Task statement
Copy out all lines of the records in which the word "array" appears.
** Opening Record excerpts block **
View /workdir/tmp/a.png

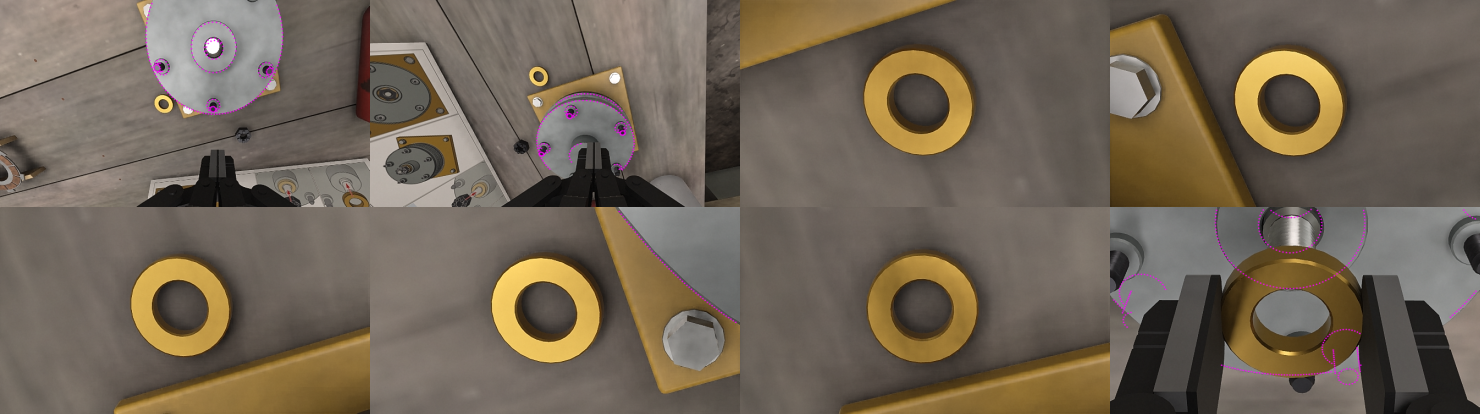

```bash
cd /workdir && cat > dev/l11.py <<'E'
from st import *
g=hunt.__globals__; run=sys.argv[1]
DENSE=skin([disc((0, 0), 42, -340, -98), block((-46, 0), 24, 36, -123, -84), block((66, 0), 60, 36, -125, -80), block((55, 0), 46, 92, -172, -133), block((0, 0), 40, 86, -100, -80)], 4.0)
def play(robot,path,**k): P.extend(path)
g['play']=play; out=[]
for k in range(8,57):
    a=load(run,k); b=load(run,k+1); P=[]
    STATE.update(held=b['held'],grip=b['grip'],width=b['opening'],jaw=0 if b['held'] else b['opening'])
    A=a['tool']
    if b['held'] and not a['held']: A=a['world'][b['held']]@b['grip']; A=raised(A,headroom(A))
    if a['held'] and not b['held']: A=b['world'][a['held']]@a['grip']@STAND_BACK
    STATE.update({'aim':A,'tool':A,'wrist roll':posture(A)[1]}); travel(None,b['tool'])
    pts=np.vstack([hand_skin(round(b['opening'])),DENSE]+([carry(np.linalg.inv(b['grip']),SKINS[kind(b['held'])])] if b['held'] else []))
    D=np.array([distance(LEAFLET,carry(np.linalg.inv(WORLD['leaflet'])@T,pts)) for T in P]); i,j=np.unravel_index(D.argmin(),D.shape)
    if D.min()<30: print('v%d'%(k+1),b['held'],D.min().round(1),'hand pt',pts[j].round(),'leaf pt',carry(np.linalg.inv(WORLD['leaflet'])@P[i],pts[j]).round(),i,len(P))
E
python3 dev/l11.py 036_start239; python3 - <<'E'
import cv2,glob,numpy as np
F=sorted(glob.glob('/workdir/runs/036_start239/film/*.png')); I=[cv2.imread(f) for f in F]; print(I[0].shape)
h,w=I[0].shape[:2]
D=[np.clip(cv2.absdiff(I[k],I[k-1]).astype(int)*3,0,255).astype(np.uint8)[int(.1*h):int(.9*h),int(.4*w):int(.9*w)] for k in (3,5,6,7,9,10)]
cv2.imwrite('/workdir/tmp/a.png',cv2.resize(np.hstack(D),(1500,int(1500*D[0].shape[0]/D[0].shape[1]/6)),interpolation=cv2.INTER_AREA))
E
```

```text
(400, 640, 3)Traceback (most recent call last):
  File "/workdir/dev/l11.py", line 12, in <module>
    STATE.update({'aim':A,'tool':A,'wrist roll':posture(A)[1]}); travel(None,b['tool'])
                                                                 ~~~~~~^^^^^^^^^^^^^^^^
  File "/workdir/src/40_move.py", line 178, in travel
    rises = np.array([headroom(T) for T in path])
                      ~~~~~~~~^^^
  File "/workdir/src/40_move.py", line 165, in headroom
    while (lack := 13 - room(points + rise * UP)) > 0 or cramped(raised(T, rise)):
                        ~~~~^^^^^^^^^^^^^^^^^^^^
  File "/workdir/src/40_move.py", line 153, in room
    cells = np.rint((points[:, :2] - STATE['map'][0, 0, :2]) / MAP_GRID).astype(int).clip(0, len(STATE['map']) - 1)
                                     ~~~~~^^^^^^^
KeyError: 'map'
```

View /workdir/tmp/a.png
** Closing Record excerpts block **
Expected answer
    D=np.array([distance(LEAFLET,carry(np.linalg.inv(WORLD['leaflet'])@T,pts)) for T in P]); i,j=np.unravel_index(D.argmin(),D.shape)
    rises = np.array([headroom(T) for T in path])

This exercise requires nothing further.